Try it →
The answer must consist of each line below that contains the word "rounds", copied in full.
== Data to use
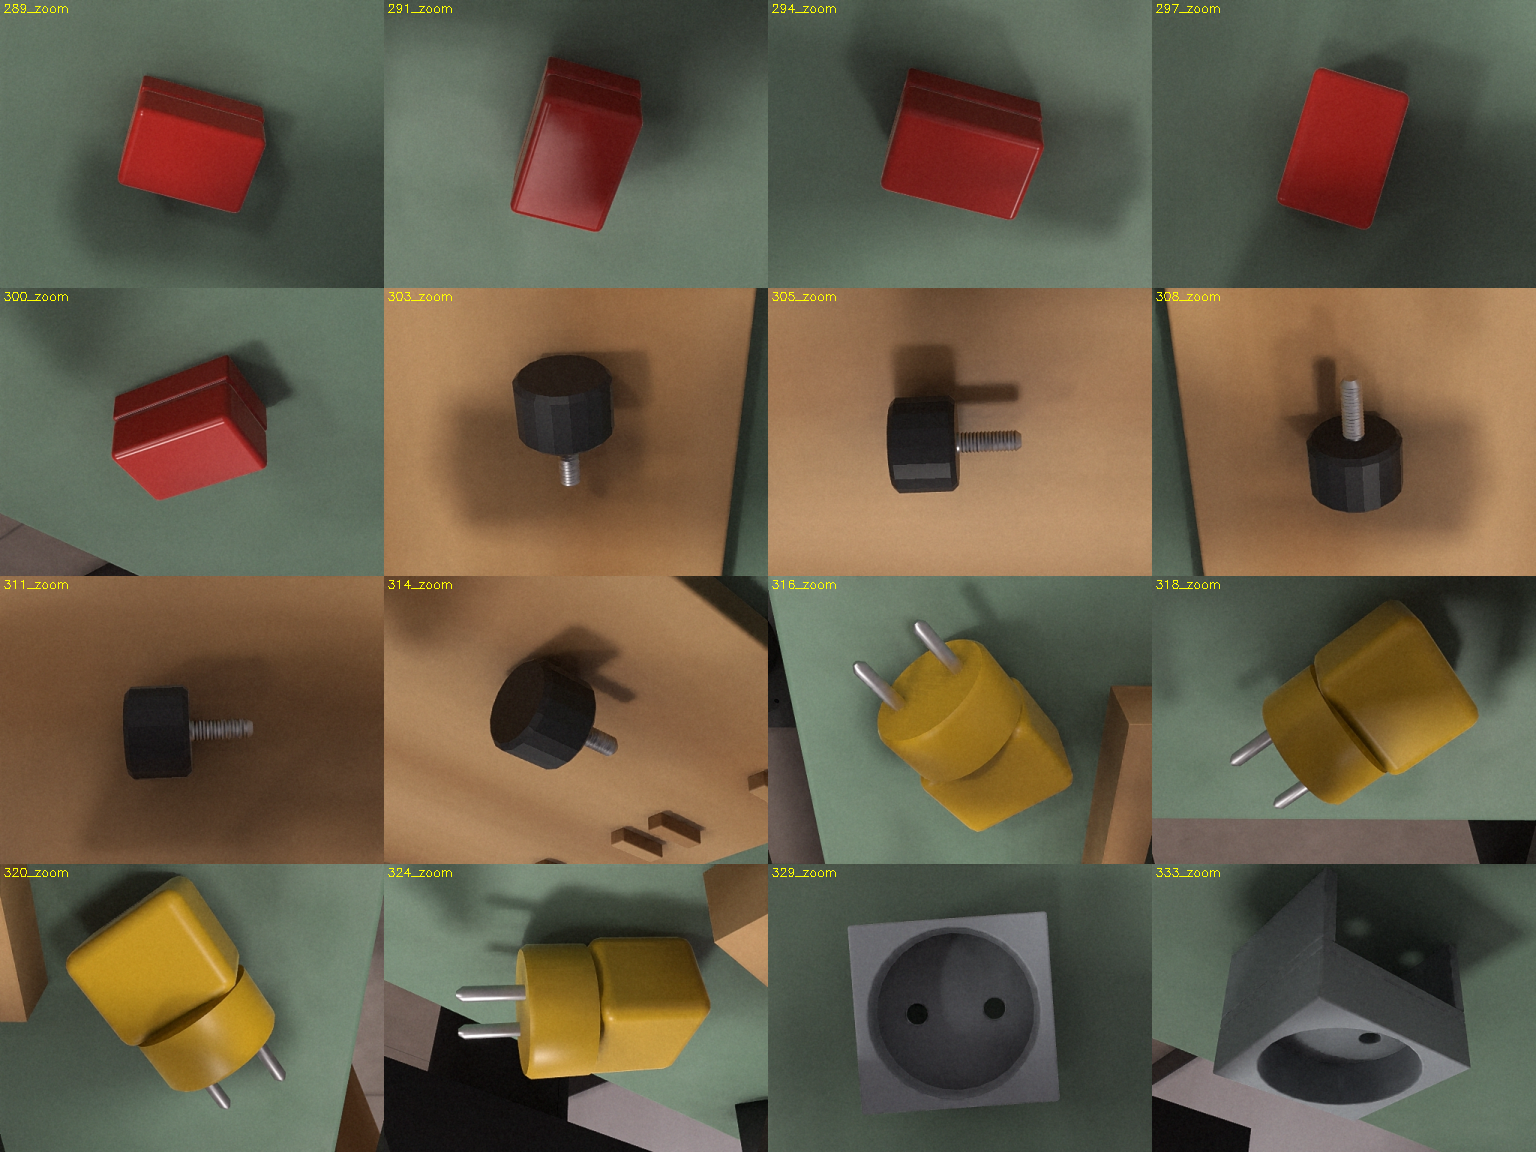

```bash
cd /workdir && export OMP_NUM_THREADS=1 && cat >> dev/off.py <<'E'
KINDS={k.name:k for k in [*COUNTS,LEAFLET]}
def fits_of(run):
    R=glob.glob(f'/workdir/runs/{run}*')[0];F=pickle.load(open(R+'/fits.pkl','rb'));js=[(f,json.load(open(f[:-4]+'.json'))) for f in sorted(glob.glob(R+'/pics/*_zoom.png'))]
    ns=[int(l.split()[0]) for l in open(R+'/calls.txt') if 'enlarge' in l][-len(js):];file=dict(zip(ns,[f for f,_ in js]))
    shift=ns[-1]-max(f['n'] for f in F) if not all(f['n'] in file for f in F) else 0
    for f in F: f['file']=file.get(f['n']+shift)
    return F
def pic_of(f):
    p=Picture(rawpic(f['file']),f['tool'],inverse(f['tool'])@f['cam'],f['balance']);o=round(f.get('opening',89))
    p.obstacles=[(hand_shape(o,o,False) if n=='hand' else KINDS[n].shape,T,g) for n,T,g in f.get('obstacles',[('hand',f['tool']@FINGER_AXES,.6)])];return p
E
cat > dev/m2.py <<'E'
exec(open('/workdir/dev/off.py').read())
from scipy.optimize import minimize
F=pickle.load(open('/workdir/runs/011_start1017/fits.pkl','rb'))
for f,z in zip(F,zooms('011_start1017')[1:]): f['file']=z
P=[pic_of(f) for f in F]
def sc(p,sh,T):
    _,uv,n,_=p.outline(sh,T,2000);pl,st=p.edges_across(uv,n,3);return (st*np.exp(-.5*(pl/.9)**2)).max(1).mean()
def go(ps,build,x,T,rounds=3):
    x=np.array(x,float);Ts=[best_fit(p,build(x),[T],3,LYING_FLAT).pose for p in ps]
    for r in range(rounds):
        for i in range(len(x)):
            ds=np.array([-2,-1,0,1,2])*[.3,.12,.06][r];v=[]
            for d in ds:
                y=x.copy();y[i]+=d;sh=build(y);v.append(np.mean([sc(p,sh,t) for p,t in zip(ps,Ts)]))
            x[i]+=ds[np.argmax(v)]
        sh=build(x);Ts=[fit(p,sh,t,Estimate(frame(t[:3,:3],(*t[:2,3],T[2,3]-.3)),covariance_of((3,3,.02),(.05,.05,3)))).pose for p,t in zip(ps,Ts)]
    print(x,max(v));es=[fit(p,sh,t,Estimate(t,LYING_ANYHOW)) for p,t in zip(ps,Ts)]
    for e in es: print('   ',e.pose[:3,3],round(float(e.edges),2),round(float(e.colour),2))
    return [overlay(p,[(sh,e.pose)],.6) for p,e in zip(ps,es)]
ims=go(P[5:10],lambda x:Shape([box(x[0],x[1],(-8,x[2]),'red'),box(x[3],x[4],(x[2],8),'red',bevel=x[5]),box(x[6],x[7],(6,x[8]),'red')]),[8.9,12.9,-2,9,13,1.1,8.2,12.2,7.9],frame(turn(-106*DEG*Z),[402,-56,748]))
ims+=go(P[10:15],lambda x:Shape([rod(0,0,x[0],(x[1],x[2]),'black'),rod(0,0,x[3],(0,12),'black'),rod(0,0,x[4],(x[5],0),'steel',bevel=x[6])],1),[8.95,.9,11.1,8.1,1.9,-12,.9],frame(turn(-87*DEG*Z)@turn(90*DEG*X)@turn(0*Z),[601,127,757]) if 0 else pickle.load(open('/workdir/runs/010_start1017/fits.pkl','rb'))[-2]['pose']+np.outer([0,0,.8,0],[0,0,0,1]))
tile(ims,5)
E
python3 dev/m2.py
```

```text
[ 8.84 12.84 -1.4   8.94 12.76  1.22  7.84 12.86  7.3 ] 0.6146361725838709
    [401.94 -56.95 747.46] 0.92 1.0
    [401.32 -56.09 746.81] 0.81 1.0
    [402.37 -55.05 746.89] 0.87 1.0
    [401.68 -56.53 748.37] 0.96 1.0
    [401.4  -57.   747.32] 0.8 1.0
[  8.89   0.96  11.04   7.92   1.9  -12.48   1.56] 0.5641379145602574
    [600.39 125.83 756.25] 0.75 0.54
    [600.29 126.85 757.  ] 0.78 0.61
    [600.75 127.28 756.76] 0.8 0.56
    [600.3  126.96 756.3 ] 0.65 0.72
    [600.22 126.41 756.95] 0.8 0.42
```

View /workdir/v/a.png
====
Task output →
def go(ps,build,x,T,rounds=3):
    for r in range(rounds):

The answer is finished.